Why We Need to Shift Governance Beyond the Blue Water Basin

by | Jan 6, 2020

Global water resources are increasingly becoming scarce. Many water basins are closing due to unsustainable modes of extraction and more than 800 million people still lack access to safe and sufficient drinking water. Although water is constantly moving through the hydrological cycle, thereby shifting location and form — from liquid, to vapor, to solid — […]

Global water resources are increasingly becoming scarce. Many water basins are closing due to unsustainable modes of extraction and more than 800 million people still lack access to safe and sufficient drinking water.

Although water is constantly moving through the hydrological cycle, thereby shifting location and form — from liquid, to vapor, to solid — water governance mainly addresses the liquid-visible water component, which is referred to as blue water. This subset of the hydrological cycle covers all the freshwater at the surface, such as rivers and lakes, as well as deep groundwater.

In a recent study published in WIREs Water, Sofie te Wierik and co-authors argue that water governance should move beyond blue water towards a systemic understanding of the water cycle, explicitly including green water and atmospheric water.

Green water is the water captured in the soil, which plants use to produce biomass.
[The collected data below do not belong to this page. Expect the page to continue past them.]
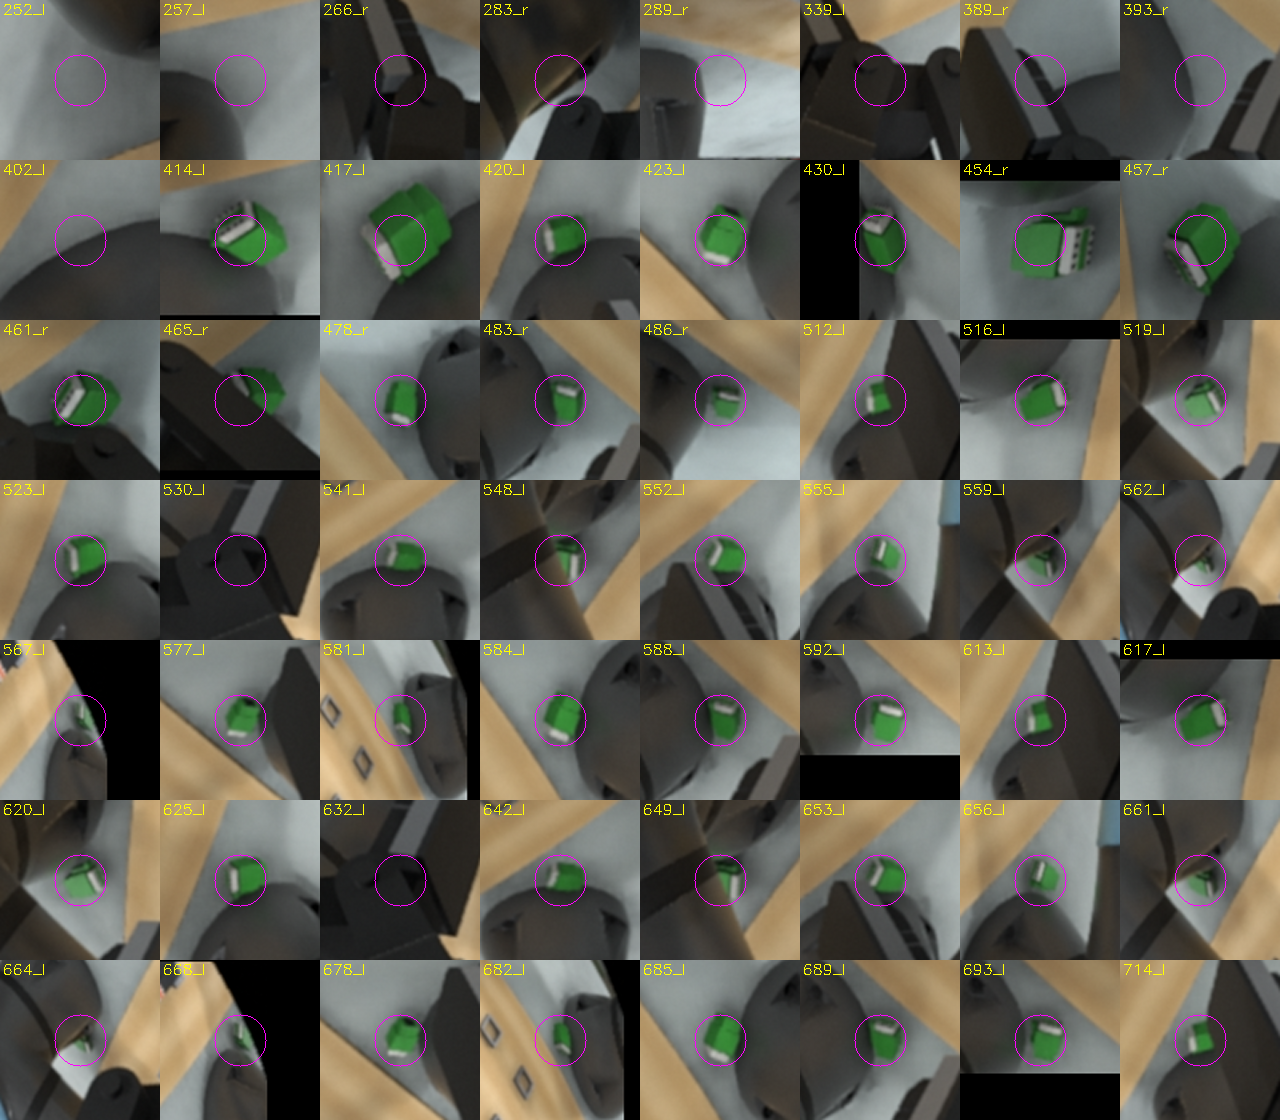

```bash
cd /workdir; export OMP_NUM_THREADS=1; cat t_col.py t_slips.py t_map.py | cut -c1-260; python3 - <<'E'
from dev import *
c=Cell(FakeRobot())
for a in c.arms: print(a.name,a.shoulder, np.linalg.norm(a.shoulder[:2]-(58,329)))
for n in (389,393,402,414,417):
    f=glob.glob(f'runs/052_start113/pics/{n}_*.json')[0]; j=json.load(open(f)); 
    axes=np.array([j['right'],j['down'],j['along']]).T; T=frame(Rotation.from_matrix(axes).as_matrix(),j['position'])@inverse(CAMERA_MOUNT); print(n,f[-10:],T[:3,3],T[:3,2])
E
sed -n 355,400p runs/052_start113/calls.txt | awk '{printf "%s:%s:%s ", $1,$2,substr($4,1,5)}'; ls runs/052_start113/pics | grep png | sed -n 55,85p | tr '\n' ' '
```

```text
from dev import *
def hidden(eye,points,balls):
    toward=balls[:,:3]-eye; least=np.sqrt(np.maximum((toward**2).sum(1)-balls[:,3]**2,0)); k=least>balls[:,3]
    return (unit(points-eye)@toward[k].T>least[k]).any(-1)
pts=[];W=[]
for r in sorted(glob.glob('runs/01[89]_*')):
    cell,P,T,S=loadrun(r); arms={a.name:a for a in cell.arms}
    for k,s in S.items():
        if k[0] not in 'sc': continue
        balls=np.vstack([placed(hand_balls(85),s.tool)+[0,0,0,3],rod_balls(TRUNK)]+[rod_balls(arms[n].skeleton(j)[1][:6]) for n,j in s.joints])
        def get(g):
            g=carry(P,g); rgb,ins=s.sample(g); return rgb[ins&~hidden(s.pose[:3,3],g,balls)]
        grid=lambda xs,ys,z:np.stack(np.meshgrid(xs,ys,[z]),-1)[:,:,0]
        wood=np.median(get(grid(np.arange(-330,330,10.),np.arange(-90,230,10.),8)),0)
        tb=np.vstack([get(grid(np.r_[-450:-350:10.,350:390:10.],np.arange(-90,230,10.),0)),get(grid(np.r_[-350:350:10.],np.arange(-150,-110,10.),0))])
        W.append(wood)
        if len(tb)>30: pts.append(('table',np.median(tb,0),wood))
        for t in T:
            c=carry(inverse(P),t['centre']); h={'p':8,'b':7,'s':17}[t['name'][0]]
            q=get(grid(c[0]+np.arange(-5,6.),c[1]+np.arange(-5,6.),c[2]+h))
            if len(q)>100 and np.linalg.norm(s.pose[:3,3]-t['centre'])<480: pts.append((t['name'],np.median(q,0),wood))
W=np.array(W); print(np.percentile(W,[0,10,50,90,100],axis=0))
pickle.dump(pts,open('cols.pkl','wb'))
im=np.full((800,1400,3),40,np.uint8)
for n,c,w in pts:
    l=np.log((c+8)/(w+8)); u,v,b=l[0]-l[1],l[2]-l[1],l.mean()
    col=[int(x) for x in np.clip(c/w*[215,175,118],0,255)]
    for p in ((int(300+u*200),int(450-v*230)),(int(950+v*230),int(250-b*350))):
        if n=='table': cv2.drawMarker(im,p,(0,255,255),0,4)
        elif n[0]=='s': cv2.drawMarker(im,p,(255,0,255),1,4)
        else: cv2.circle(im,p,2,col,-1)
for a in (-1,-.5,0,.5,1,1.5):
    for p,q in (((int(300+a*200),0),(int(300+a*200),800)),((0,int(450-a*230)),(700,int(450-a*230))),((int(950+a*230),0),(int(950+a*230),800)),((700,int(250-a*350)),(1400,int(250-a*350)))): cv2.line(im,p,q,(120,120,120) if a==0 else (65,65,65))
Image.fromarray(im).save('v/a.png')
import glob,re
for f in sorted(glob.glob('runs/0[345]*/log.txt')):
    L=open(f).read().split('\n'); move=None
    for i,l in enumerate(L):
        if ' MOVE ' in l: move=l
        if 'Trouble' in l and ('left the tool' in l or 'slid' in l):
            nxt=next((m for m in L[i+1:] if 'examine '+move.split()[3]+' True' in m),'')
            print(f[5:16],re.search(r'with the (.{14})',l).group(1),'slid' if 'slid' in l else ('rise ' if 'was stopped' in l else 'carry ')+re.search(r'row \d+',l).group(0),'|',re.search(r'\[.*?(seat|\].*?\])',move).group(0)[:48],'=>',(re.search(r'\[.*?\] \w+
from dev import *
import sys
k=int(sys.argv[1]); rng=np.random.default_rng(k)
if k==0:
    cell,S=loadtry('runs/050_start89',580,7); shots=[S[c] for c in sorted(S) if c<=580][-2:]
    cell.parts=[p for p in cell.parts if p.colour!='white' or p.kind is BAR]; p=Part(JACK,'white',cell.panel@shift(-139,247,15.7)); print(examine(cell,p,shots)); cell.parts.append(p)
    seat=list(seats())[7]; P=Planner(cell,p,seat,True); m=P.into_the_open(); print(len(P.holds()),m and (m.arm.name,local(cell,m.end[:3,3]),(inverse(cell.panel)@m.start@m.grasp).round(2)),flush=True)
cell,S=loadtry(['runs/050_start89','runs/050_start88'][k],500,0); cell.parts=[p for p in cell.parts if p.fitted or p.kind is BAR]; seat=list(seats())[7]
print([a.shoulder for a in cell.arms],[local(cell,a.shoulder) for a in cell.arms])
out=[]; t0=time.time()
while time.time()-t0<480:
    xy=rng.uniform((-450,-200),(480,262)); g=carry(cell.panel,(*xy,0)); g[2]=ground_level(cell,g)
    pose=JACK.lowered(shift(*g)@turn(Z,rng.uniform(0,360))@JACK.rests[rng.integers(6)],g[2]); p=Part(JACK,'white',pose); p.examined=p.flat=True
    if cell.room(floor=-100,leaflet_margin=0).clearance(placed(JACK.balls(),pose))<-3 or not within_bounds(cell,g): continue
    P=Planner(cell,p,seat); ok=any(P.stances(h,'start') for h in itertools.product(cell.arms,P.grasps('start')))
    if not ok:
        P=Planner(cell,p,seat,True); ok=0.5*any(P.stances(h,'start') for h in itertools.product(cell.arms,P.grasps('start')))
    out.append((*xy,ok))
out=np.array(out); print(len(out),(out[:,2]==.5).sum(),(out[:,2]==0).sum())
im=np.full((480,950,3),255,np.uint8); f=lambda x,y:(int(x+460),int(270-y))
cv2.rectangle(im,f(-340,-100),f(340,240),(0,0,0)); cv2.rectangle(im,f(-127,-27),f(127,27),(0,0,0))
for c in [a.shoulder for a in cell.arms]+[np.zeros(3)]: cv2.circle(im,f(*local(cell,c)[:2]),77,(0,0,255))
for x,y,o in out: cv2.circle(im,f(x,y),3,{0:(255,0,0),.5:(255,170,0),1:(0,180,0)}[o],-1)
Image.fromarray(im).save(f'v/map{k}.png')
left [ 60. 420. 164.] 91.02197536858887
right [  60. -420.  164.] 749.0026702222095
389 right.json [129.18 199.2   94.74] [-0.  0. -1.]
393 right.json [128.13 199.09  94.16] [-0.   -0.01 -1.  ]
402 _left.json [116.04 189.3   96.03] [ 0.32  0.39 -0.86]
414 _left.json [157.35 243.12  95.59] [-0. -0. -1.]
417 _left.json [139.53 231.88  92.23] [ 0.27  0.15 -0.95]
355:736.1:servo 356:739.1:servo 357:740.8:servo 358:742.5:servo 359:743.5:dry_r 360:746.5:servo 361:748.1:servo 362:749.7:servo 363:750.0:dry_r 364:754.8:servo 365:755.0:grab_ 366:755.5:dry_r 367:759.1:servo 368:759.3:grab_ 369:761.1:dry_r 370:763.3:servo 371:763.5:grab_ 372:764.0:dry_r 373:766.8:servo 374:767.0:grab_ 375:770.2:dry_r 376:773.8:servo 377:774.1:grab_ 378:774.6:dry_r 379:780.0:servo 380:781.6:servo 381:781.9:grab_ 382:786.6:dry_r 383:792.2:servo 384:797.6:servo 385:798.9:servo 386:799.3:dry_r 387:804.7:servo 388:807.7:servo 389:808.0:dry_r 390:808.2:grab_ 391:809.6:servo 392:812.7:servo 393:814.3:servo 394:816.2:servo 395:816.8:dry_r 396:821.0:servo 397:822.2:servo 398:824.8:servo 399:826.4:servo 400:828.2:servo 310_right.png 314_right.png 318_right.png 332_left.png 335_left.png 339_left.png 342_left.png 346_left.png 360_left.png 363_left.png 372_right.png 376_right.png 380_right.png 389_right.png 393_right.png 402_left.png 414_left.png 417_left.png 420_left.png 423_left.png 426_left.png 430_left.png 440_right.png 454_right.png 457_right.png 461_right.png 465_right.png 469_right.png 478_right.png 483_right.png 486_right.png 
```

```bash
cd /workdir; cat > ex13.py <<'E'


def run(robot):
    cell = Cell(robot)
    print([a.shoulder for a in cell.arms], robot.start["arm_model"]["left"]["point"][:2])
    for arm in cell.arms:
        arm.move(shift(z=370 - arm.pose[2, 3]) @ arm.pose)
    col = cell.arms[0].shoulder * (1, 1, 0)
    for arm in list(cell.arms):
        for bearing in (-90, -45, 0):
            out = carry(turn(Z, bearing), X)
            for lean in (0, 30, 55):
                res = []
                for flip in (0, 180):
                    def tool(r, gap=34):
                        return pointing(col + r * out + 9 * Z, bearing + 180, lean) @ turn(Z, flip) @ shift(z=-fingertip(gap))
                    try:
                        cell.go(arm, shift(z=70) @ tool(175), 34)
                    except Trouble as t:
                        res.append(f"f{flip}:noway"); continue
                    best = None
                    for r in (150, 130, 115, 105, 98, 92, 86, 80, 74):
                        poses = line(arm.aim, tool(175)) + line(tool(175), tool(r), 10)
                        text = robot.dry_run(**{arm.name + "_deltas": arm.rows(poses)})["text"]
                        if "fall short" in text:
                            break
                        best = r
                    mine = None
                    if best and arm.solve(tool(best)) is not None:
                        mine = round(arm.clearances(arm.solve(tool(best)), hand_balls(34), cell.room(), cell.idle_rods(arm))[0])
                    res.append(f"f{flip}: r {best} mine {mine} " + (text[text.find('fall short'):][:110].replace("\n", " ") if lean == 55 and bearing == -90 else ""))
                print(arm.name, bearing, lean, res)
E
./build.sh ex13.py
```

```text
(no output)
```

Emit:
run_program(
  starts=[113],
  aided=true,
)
It represents approximately half of the available freshwater at the earth’s surface. Atmospheric water refers to the water vapor and liquid water in the atmosphere. It is the source of all freshwater, as the distribution of rainfall determines when and where freshwater becomes available to nature and society.

“Although you would expect water law and policy to address all water, it currently only covers blue water,” says Joyeeta Gupta, one of the study’s co-authors. “From local rules and regulations, to transnational agreements, they almost all refer to surface and groundwater.”

“It is important to include green and atmospheric water because we increasingly understand how anthropogenic interventions are influencing those resources,” explains te Wierik.

Graphical abstract of the 7 arguments that are in favour of explicitly governing green and atmospheric water (inner ring) and the associated implications for water governance (outer ring).

Land use change, for example, bears the risk of intervening in the water cycle in complex ways due to the connections and feedback mechanisms in the land, climate, and water systems. For example, research from the Amazon River Basin shows that deforestation changes the way in which the landscape captures green water and emits it back to the atmosphere (i.e., evapotranspiration).

This subsequently impacts local water availability, as soils generally have a lower capacity to retain water after vegetation cover is removed, thereby  reducing the productivity of the landscape. Furthermore, the changes in evapotranspiration in some regions can even affect distant rainfall patterns due to atmospheric teleconnections.

“Only governing blue water is simply too limited to deal with current water challenges,” adds te Wierik.

Besides land use change, climate change and the development of novel water technologies can also impact green and atmospheric water resources.

There is a strong need for further research on context-specific challenges and applicable instruments for sustainable green and atmospheric water governance. This requires interdisciplinary research that combines insights from the scientific fields of water governance, law, hydrology, and ecology.